This is the first publicly available data from the project called the Extended Westerlund 1 and 2 Open Clusters Survey (EWOCS). EWOCS The project is led by astronomers at the Italian National Institute for Astrophysics in Palermo. As part of EWOCS, Chandra observed Westerlund 1 for a total of about 12 days.
Currently, only a few stars form in the Galaxy each year. But the Milky Way once formed tens to hundreds of stars per year, peaking about 10 billion years ago. Most of this occurred in massive star clusters called “superclusters,” like Westerlund 1. These clusters are young and have more than 10,000 times the mass of the Sun. Westerlund 1 is between 3 and 5 million years old.
The new images include deep space data from Chandra and earlier data from NASA’s Hubble Space Telescope. space Telescope. Chandra’s X-rays reveal the young stars and diffuse heated gas in the cluster. The young stars appear mostly in white and pink, while the heated gas appears in pink, green, and blue (increasing temperature). Hubble data highlights many of the stars as yellow and blue dots.
Very few superclusters exist in the Galaxy today. They give us valuable insight into the era when most of the stars in our Galaxy formed. Westerlund 1 is the largest remaining. Super Cluster It is a star in the Milky Way galaxy. It has a mass between 50,000 and 100,000 times that of the Sun and is the closest star to Earth, located about 13,000 light-years away.
These properties make Westerlund 1 an ideal target for studying the effects of supercluster environments on star and planet formation. Researchers will also be able to study the evolution of stars across a range of masses.
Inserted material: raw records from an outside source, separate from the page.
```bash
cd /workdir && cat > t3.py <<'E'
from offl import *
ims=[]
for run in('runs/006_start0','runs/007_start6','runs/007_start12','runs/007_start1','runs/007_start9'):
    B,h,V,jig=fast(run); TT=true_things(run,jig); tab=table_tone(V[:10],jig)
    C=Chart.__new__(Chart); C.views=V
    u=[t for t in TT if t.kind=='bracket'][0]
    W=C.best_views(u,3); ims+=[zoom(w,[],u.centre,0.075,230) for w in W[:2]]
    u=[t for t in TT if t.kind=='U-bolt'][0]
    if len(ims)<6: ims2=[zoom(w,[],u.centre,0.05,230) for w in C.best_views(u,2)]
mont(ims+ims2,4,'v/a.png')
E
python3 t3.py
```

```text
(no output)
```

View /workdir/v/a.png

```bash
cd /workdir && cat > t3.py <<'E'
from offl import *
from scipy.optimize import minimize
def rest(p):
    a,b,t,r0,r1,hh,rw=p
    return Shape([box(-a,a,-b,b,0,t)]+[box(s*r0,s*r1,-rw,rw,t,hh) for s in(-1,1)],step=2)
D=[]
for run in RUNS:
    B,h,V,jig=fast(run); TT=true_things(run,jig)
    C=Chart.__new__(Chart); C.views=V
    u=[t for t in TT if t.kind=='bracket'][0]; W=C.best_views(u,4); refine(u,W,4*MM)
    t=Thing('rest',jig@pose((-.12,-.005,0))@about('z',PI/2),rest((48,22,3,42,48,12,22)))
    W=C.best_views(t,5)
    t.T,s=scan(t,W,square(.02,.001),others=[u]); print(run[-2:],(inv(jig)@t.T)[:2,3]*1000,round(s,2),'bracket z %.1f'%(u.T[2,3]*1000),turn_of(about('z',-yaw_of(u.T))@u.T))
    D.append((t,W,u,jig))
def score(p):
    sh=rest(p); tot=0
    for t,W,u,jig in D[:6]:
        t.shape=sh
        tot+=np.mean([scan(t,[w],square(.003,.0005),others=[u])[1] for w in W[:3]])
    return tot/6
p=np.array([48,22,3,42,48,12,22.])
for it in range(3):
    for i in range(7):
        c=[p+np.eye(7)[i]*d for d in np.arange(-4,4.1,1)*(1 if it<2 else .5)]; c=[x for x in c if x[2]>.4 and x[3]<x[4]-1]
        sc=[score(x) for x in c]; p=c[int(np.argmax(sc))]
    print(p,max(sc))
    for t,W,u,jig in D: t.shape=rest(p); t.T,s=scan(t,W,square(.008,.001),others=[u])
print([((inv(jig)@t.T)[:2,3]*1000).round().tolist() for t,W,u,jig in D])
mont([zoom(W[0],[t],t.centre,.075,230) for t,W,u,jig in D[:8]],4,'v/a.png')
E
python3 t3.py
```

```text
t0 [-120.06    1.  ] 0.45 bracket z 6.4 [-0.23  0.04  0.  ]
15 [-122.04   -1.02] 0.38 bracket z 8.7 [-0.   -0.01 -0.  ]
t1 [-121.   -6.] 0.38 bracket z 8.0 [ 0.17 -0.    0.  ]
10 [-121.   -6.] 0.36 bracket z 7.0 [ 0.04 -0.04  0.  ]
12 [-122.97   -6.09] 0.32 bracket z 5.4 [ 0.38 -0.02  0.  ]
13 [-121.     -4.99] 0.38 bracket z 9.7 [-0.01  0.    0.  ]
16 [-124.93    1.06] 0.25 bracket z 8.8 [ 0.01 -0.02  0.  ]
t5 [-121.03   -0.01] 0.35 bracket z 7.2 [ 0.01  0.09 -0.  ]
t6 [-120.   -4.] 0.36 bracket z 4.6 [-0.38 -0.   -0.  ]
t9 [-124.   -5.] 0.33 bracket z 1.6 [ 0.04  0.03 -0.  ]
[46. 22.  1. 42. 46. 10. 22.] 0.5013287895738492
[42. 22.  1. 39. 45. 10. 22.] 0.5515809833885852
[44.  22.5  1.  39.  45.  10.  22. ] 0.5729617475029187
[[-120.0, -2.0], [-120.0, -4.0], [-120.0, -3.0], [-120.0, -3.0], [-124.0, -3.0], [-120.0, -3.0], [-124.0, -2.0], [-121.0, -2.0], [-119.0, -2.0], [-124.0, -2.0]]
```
New Chandra data from Westerlund 1 significantly increases the number of known X-ray sources in the cluster. Previously, Chandra had detected 1,721 sources in Westerlund 1. The EWOCS data revealed about 6,000 X-ray sources, including many faint stars less massive than the Sun, giving astronomers a new population of stars to study.
One notable finding is that 1,075 stars are packed tightly within a four light-year radius of Westerlund 1’s core. To put this in perspective, four light years is the distance between our sun and our nearest neighbor.
Diffuse emission in the EWOCS data has detected for the first time a halo of hot gas around the centre of Westerlund 1, which astronomers believe is crucial for understanding the formation and evolution of the cluster and for more precisely estimating its mass.